While it may require a marathon play session to learn the fights the first time, once you’ve mastered them and collected some gear you can clear the raid quickly if you’re playing with a similarly geared and experienced group. If you start from the Totems checkpoint, which is the first relevant loot in hard mode, a good group can clear the entire raid in half an hour to 45 minutes.

I used to raid in World of Warcraft, and joining up with a raid group in that game was hard. The raids required a large number of people, and players had to fit rigidly defined roles of tank, healer or damage. Generally, raid groups were organized guilds who ran the same lineup every week at specified times and you had to schedule your life to accommodate raiding. The actual time you spent raiding was only a few hours a week most of the time, except when the group was learning new encounters, but the burden of having to be online at 8 p.m. every Tuesday night was incredibly restrictive.

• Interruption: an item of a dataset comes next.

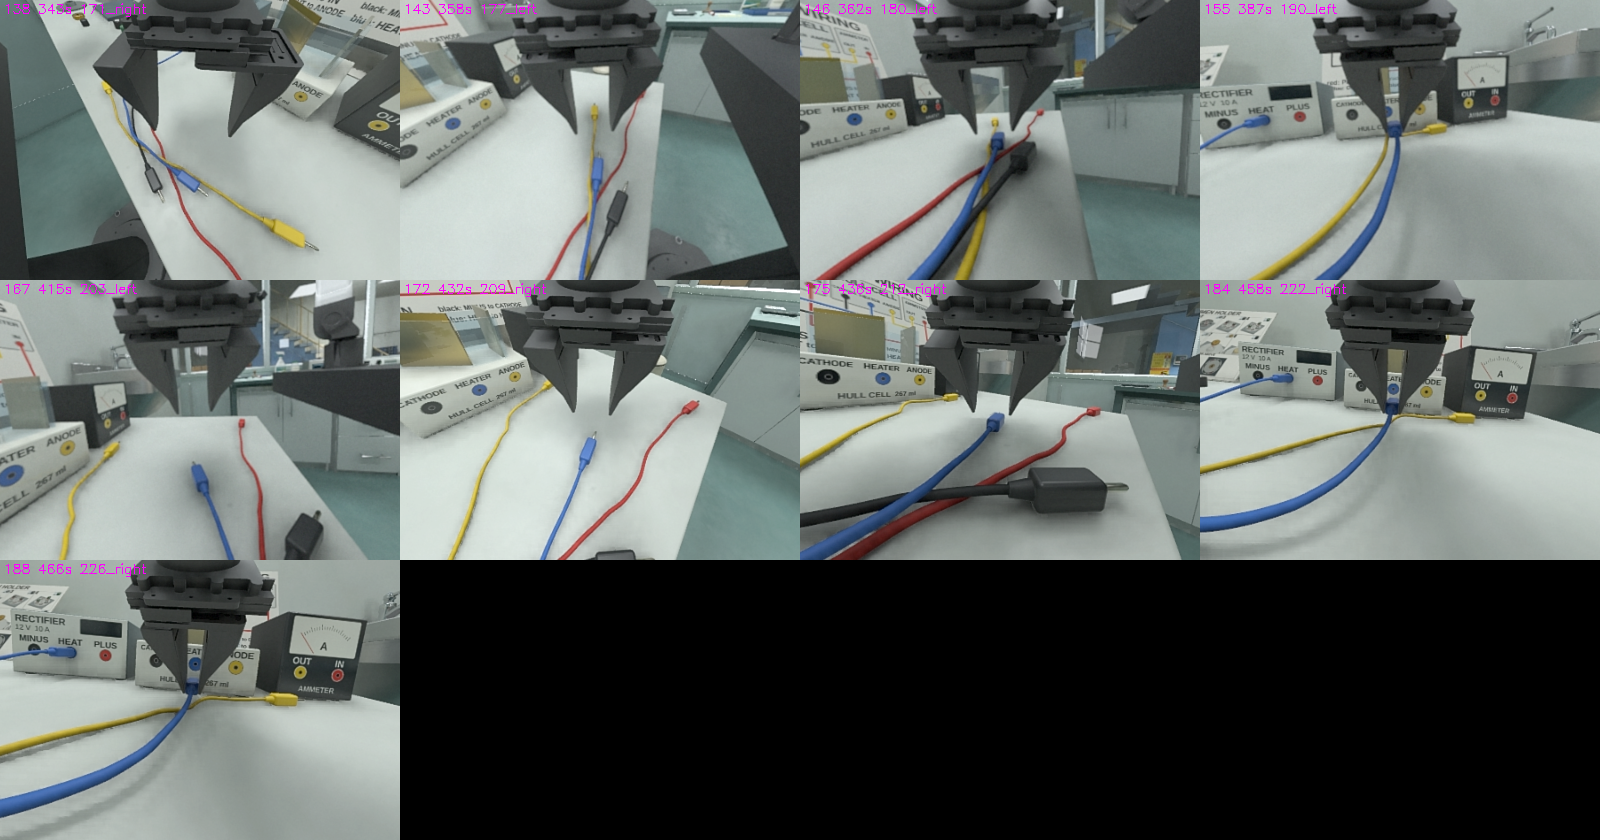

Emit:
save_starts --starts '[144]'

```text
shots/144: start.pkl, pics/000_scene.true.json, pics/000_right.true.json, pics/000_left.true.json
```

In Destiny, the roles are specific to the encounter. Anyone can be a sword bearer or a relic runner. You usually need a Defender Titan for their Ward of Dawn bubble, and it’s nice to have at least one Nightstalker hunter to make orbs or to tether a boss, increasing the group’s damage, but beyond that, you can pretty much just put together a group of six good players and go. I can raid with my friends if we’re online at the same time, and I can also raid whenever I feel like it by joining up with a pickup group. Sometimes, I jump on Destiny at 4 in the morning and kill Oryx with Australians. If my friends want to raid when I am not online, they can easily find another good player looking for a team on the LFG.

Destiny doesn’t get enough credit for how much it has improved on the hardcore raiding experiences of other games.

If you’re into Destiny, consider stepping up your game

If you’ve played games like WoW in the past, but couldn’t handle the commitment that high-end guild-based raiding requires, Destiny’s raids have a similar feel, but can be completed on a more flexible schedule. And if you’ve never done something like this, it’s a pretty cool experience to try. It’s very possible you’ll get hooked.

If you prefer your games to be relaxing, and you prefer to be able to reliably get a reward when you put in time, you may not find much appeal in the idea a punishingly difficult experience that can send you away empty-handed if you fail.

If you like Destiny because of the stuff, this is where to get the best stuff. You might want to consider trying out a normal-mode raid, and then maybe checking out the hard mode Warpriest challenge, which isn’t a huge step up from the normal fight and drops a guaranteed 320 heavy or sniper, plus a 320 artifact.

However you play? I wish you the best of luck in Destiny’s third year.